A Probabilistic Machine Learning Pipeline Using Topological Descriptors for Real-Time State Estimation of High-Rate Dynamic Systems
摘要
High-rate systems refer to structures that undergo rapid changes, exhibiting dynamics that undergo changes in short durations, often less than 100 ms. Examples include hypersonic vehicles, active blast mitigation, and ballistic packages. Developing feedback control systems requires state estimations that can be updated on timescales of less than one millisecond. However, due to the nonlinear and non-stationary dynamics of high-rate systems, they entail high uncertainties, posing challenges for predictive modeling. In this study, we propose a probabilistic machine-learning pipeline for estimating the state of a high-rate system.
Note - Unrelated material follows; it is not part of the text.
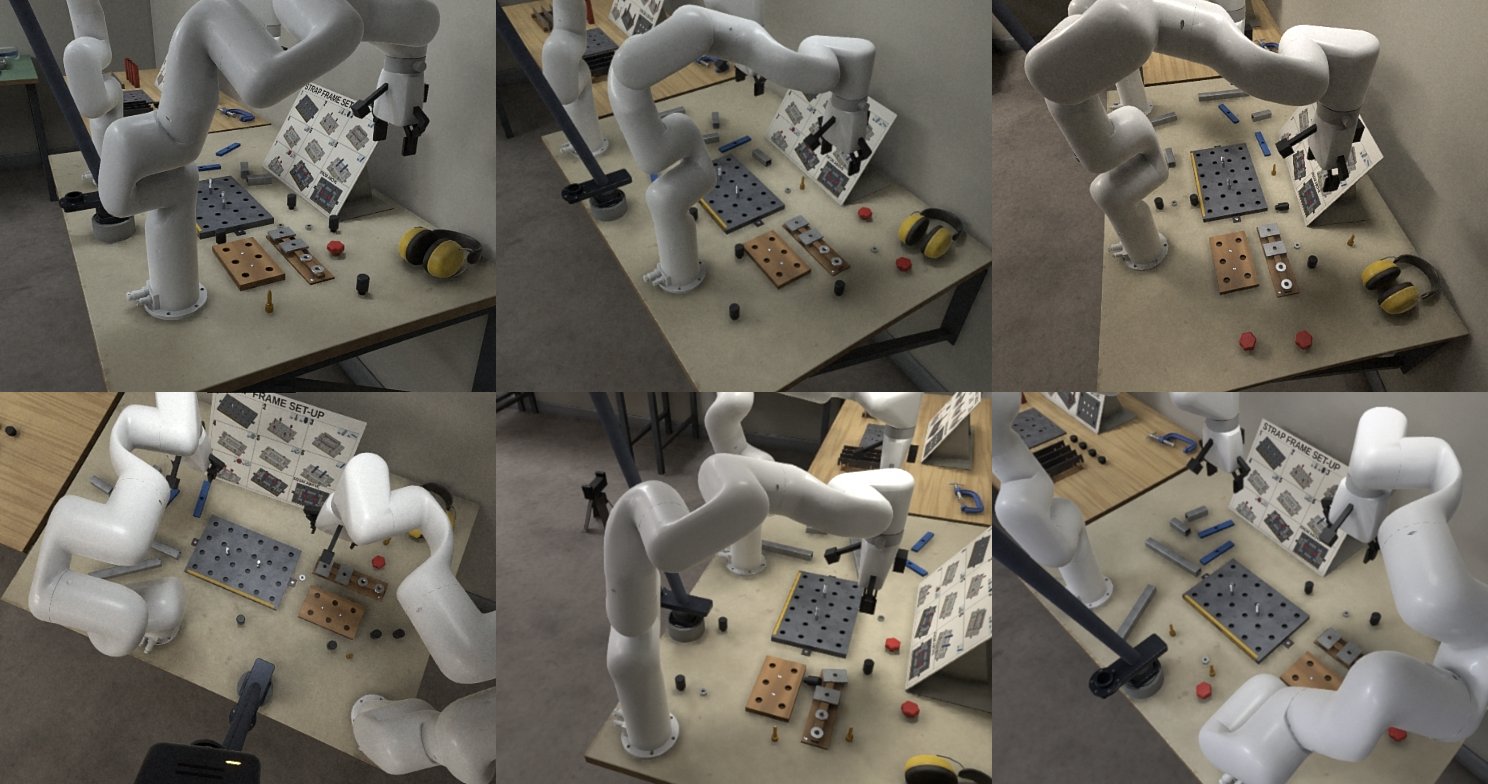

This approach involves applying probabilistic models and topological data analysis techniques to extract features from the datasets obtained from the Dynamic Reproduction of Projectiles in Ballistic Environments for Advanced Research testbed. We examine the design of probabilistic models for structure state estimation, emphasizing the importance of prediction intervals. We evaluate the best model through several performance metrics, such as mean absolute error, Signal to Noise Ratio, and Time Response Assurance Criterion, while assessing the quality of predictive uncertainty by creating uncertainty calibration curves and calculating the Expected Confidence Error. The incorporation of probabilistic machine learning enables decision-makers to make informed decisions under uncertainty, enhancing the practical utility of the pipeline. The pipeline’s robustness to signal noise and its ability to handle spurious data are presented and discussed.